The triangle pattern is one of the profitable price action patterns in forex trading that is very effective for most price action traders. However, getting the maximum benefit from a triangle pattern needs additional attention to the market context.
When a trader can distinguish a high probable and low probable triangle pattern, he is ready to make a huge profit from it. If you are confused about the triangle pattern or don’t know anything about it, the following section is for you.
Let’s discuss the nuts and bolts of triangle patterns in the context of short-term and long-term trading.
What is a triangle pattern in forex trading?
It is a stage where bulls and bears become less active in the market. As a result, the price squeezes to a zone rather than making new highs or lows.
In FX trading, institutional traders are the key price driver. They become active in the market when there is an active trading session. Therefore, either bullish or bearish, a sharp move may show in the London or New York trading session. On the other hand, in the Asian to London session, make remains quiet and calm. Therefore, most of the intraday triangle patterns are available in the Asian session.
Meanwhile, fundamental releases work as a key price driver. Therefore, when there are fewer fundamental releases, the market remains corrective. The correctness may lead the price to follow a point by creating a triangle.
As per the above image, if the price makes lower highs but now higher highs, it is called ascending triangle. The opposite version is the descending triangle where the price does not make any new lower low. On the other hand, the symmetrical triangle happens where both highs and lows move at a certain point.
We can represent the triangle as the following story of the market:
- Ascending — buyers are active, sellers are less active.
- Descending — sellers are active, buyers are less active.
- Symmetrical — both buyers and sellers are losing their momentum.
Why is the triangle pattern strategy worth using?
The triangle patterns represent a correction in the market. So if any triangle breakout happens towards the current market trend, it is more likely to work than triangle patterns towards the counter-trend.
Let’s see an example.
The above image shows the H1 chart of GBP/USD, where the price is moving down. After making some bearish pressure, a triangle pattern formed where the breakout happens towards the trend. Therefore, the price resumed the bearish sentiment.
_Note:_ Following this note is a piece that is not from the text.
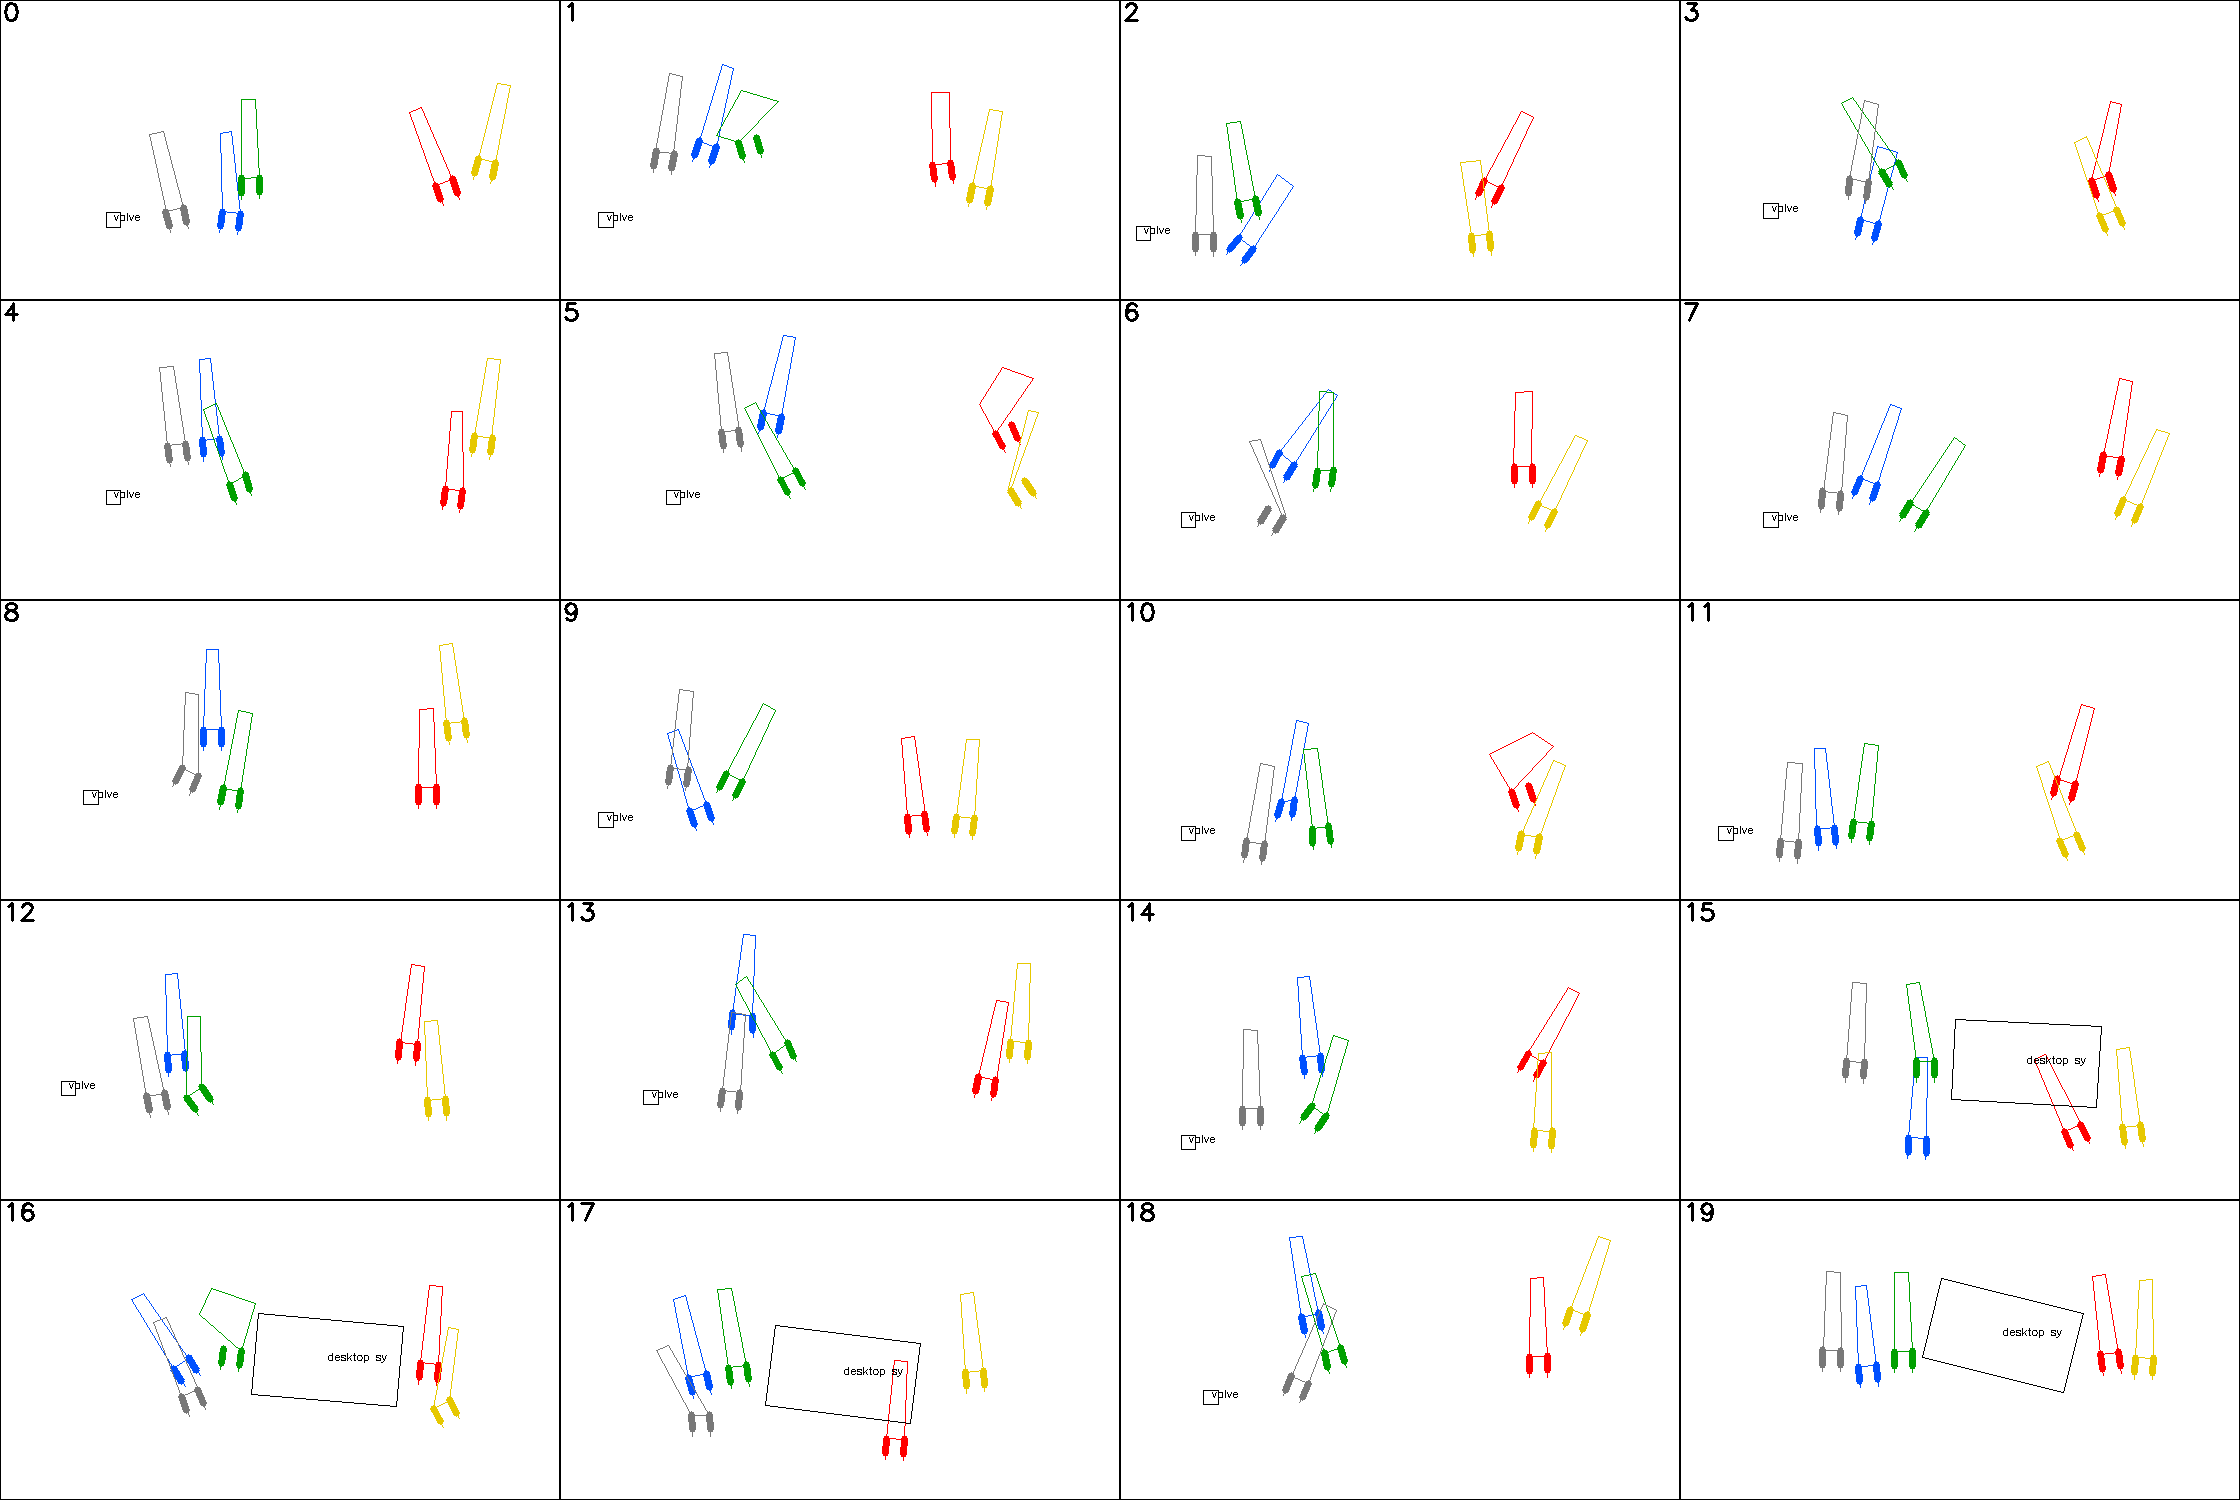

The most effective factor of the triangle pattern is that it can represent the real story of the market. In an impulse, traders remain active, but the triangle formation indicates that traders are interested in profit-taking before continuing the trend. Therefore, when the pattern completes the formation and a breakout happens, it creates a strong trading opportunity.
A short-term strategy
We aim to catch the intraday market trend in the short-term trading strategy during the active trading session. In that case, we should find where the major trend is moving. If the overall market trend is bullish, we will focus on buy trades only. Similarly, we will only look for a triangle breakout on the downside if the market trend is bearish.
Best time frames to use
The short-term triangle trading is applicable on a time frame from 1 minute to 30 minutes, but we will stick to the 15 minutes chart in this system.
Entry
The aggressive entry is when a candle closes above or below the triangle pattern. However, the best approach is to find a correction and open the trade after a rejection.
Stop loss
The aggressive stop loss is above or below the rejection candle, and the conservative approach is to find the most recent swing high or low and set the SL with some buffer.
Take profit
As it is a trend continuation strategy, you can hold the trade as long as possible. However, do not forget to book some profit when the price faces reversal pressure.
A long-term strategy
The long-term approach moves beyond the intraday market noise and open trade based on what long-term traders are doing. Long-term traders are institutional investors in the FX market, and their activity works well in long-term methods.
Best time frames to use
The ideal time frame for the long-term strategy is the daily chart.
Entry
The aggressive entry is when a daily candle closes above or below the triangle pattern. However, the best approach is to find a correction and open the trade after a rejection.
Stop loss
The aggressive stop loss is above or below the rejection candle, and the conservative approach uses swing levels.
Take profit
As it is a trend continuation strategy, you can hold the trade as long as possible. However, do not forget to book some profit when the price faces reversal pressure.
Pros and cons of the triangle pattern strategy
Let’s see the pros and cons of this strategy that might help you make a proper trading decision.
Pros |
Cons |
|
|
|
|
|
|
Final thoughts
Finally, we have seen how the triangle pattern works in the FX market, including the short-term and long-term methods to trade this pattern.
Although the triangle pattern is very effective for price action traders, it has some drawbacks that a trader should consider. Moreover, there is no guarantee that the pattern you see in the chart can benefit you.
Therefore, focus on building strong money management and trade management rules so that you can keep your funds safe while trading.